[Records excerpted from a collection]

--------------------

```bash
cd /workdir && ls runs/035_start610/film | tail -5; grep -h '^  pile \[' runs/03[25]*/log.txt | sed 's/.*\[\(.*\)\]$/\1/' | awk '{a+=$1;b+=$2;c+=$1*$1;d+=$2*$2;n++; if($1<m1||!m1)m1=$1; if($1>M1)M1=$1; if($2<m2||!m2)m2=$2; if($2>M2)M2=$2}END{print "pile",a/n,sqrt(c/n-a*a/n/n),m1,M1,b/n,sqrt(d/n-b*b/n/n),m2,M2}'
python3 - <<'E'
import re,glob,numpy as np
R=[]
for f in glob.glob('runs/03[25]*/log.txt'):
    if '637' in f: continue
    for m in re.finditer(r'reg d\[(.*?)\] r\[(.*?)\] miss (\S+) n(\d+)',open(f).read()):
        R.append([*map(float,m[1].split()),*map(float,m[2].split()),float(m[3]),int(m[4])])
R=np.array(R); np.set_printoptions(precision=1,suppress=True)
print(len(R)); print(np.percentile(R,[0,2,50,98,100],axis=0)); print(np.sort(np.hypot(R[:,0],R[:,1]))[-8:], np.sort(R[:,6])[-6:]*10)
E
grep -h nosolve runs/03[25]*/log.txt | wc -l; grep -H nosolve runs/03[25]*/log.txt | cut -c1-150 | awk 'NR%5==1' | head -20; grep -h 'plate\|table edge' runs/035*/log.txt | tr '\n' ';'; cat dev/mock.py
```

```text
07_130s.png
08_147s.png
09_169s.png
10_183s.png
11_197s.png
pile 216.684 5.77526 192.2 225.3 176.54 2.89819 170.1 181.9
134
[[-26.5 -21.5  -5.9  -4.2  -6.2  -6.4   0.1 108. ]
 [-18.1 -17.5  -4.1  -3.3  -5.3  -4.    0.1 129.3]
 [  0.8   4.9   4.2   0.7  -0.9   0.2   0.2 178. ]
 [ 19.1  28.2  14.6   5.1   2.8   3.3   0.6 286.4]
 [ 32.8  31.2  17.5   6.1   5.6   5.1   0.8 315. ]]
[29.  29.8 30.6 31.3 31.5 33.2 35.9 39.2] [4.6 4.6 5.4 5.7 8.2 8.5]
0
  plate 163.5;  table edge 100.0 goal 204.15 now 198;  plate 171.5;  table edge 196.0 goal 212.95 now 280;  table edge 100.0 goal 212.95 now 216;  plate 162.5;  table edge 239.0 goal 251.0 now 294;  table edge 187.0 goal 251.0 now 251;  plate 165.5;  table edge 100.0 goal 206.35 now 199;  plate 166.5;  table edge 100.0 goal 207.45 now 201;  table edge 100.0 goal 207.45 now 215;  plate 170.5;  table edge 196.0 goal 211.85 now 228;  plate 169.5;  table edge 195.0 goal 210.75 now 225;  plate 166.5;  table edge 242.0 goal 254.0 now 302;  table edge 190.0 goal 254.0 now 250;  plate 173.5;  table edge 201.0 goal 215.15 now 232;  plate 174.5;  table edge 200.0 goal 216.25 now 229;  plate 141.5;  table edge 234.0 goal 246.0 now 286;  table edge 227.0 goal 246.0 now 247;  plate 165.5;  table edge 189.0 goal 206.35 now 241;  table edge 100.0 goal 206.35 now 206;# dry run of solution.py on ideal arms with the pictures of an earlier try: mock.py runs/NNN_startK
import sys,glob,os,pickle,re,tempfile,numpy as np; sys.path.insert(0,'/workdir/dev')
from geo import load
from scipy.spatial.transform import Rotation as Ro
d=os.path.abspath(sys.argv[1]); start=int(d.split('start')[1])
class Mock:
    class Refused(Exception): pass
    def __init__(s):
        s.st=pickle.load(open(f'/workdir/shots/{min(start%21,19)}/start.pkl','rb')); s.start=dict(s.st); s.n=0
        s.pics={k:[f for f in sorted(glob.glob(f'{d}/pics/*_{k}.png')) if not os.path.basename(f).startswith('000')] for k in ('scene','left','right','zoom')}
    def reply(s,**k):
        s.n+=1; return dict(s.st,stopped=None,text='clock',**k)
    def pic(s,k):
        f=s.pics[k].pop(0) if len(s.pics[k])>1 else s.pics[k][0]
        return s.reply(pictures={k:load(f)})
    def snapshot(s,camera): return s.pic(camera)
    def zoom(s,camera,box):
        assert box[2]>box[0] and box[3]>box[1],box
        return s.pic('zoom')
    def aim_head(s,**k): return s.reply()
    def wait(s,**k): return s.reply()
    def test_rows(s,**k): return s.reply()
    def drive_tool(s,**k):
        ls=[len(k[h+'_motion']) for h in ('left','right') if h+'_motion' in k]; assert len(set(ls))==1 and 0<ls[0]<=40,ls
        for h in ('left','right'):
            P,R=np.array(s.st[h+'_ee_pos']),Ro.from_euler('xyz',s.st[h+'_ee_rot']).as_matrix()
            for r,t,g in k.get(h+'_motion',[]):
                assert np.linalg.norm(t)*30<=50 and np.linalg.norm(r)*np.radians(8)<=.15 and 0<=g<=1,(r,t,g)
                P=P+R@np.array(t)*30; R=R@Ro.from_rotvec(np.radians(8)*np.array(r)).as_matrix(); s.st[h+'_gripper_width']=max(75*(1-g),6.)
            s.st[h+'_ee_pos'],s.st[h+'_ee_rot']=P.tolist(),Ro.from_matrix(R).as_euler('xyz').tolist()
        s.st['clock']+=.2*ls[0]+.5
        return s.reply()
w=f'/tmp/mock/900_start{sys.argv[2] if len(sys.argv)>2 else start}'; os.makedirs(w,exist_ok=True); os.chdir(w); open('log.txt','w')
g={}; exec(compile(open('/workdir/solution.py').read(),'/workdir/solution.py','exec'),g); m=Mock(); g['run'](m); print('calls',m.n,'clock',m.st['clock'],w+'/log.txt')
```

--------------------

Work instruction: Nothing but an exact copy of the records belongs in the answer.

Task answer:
```bash
cd /workdir && ls runs/035_start610/film | tail -5; grep -h '^  pile \[' runs/03[25]*/log.txt | sed 's/.*\[\(.*\)\]$/\1/' | awk '{a+=$1;b+=$2;c+=$1*$1;d+=$2*$2;n++; if($1<m1||!m1)m1=$1; if($1>M1)M1=$1; if($2<m2||!m2)m2=$2; if($2>M2)M2=$2}END{print "pile",a/n,sqrt(c/n-a*a/n/n),m1,M1,b/n,sqrt(d/n-b*b/n/n),m2,M2}'
python3 - <<'E'
import re,glob,numpy as np
R=[]
for f in glob.glob('runs/03[25]*/log.txt'):
    if '637' in f: continue
    for m in re.finditer(r'reg d\[(.*?)\] r\[(.*?)\] miss (\S+) n(\d+)',open(f).read()):
        R.append([*map(float,m[1].split()),*map(float,m[2].split()),float(m[3]),int(m[4])])
R=np.array(R); np.set_printoptions(precision=1,suppress=True)
print(len(R)); print(np.percentile(R,[0,2,50,98,100],axis=0)); print(np.sort(np.hypot(R[:,0],R[:,1]))[-8:], np.sort(R[:,6])[-6:]*10)
E
grep -h nosolve runs/03[25]*/log.txt | wc -l; grep -H nosolve runs/03[25]*/log.txt | cut -c1-150 | awk 'NR%5==1' | head -20; grep -h 'plate\|table edge' runs/035*/log.txt | tr '\n' ';'; cat dev/mock.py
```

```text
07_130s.png
08_147s.png
09_169s.png
10_183s.png
11_197s.png
pile 216.684 5.77526 192.2 225.3 176.54 2.89819 170.1 181.9
134
[[-26.5 -21.5  -5.9  -4.2  -6.2  -6.4   0.1 108. ]
 [-18.1 -17.5  -4.1  -3.3  -5.3  -4.    0.1 129.3]
 [  0.8   4.9   4.2   0.7  -0.9   0.2   0.2 178. ]
 [ 19.1  28.2  14.6   5.1   2.8   3.3   0.6 286.4]
 [ 32.8  31.2  17.5   6.1   5.6   5.1   0.8 315. ]]
[29.  29.8 30.6 31.3 31.5 33.2 35.9 39.2] [4.6 4.6 5.4 5.7 8.2 8.5]
0
  plate 163.5;  table edge 100.0 goal 204.15 now 198;  plate 171.5;  table edge 196.0 goal 212.95 now 280;  table edge 100.0 goal 212.95 now 216;  plate 162.5;  table edge 239.0 goal 251.0 now 294;  table edge 187.0 goal 251.0 now 251;  plate 165.5;  table edge 100.0 goal 206.35 now 199;  plate 166.5;  table edge 100.0 goal 207.45 now 201;  table edge 100.0 goal 207.45 now 215;  plate 170.5;  table edge 196.0 goal 211.85 now 228;  plate 169.5;  table edge 195.0 goal 210.75 now 225;  plate 166.5;  table edge 242.0 goal 254.0 now 302;  table edge 190.0 goal 254.0 now 250;  plate 173.5;  table edge 201.0 goal 215.15 now 232;  plate 174.5;  table edge 200.0 goal 216.25 now 229;  plate 141.5;  table edge 234.0 goal 246.0 now 286;  table edge 227.0 goal 246.0 now 247;  plate 165.5;  table edge 189.0 goal 206.35 now 241;  table edge 100.0 goal 206.35 now 206;# dry run of solution.py on ideal arms with the pictures of an earlier try: mock.py runs/NNN_startK
import sys,glob,os,pickle,re,tempfile,numpy as np; sys.path.insert(0,'/workdir/dev')
from geo import load
from scipy.spatial.transform import Rotation as Ro
d=os.path.abspath(sys.argv[1]); start=int(d.split('start')[1])
class Mock:
    class Refused(Exception): pass
    def __init__(s):
        s.st=pickle.load(open(f'/workdir/shots/{min(start%21,19)}/start.pkl','rb')); s.start=dict(s.st); s.n=0
        s.pics={k:[f for f in sorted(glob.glob(f'{d}/pics/*_{k}.png')) if not os.path.basename(f).startswith('000')] for k in ('scene','left','right','zoom')}
    def reply(s,**k):
        s.n+=1; return dict(s.st,stopped=None,text='clock',**k)
    def pic(s,k):
        f=s.pics[k].pop(0) if len(s.pics[k])>1 else s.pics[k][0]
        return s.reply(pictures={k:load(f)})
    def snapshot(s,camera): return s.pic(camera)
    def zoom(s,camera,box):
        assert box[2]>box[0] and box[3]>box[1],box
        return s.pic('zoom')
    def aim_head(s,**k): return s.reply()
    def wait(s,**k): return s.reply()
    def test_rows(s,**k): return s.reply()
    def drive_tool(s,**k):
        ls=[len(k[h+'_motion']) for h in ('left','right') if h+'_motion' in k]; assert len(set(ls))==1 and 0<ls[0]<=40,ls
        for h in ('left','right'):
            P,R=np.array(s.st[h+'_ee_pos']),Ro.from_euler('xyz',s.st[h+'_ee_rot']).as_matrix()
            for r,t,g in k.get(h+'_motion',[]):
                assert np.linalg.norm(t)*30<=50 and np.linalg.norm(r)*np.radians(8)<=.15 and 0<=g<=1,(r,t,g)
                P=P+R@np.array(t)*30; R=R@Ro.from_rotvec(np.radians(8)*np.array(r)).as_matrix(); s.st[h+'_gripper_width']=max(75*(1-g),6.)
            s.st[h+'_ee_pos'],s.st[h+'_ee_rot']=P.tolist(),Ro.from_matrix(R).as_euler('xyz').tolist()
        s.st['clock']+=.2*ls[0]+.5
        return s.reply()
w=f'/tmp/mock/900_start{sys.argv[2] if len(sys.argv)>2 else start}'; os.makedirs(w,exist_ok=True); os.chdir(w); open('log.txt','w')
g={}; exec(compile(open('/workdir/solution.py').read(),'/workdir/solution.py','exec'),g); m=Mock(); g['run'](m); print('calls',m.n,'clock',m.st['clock'],w+'/log.txt')
```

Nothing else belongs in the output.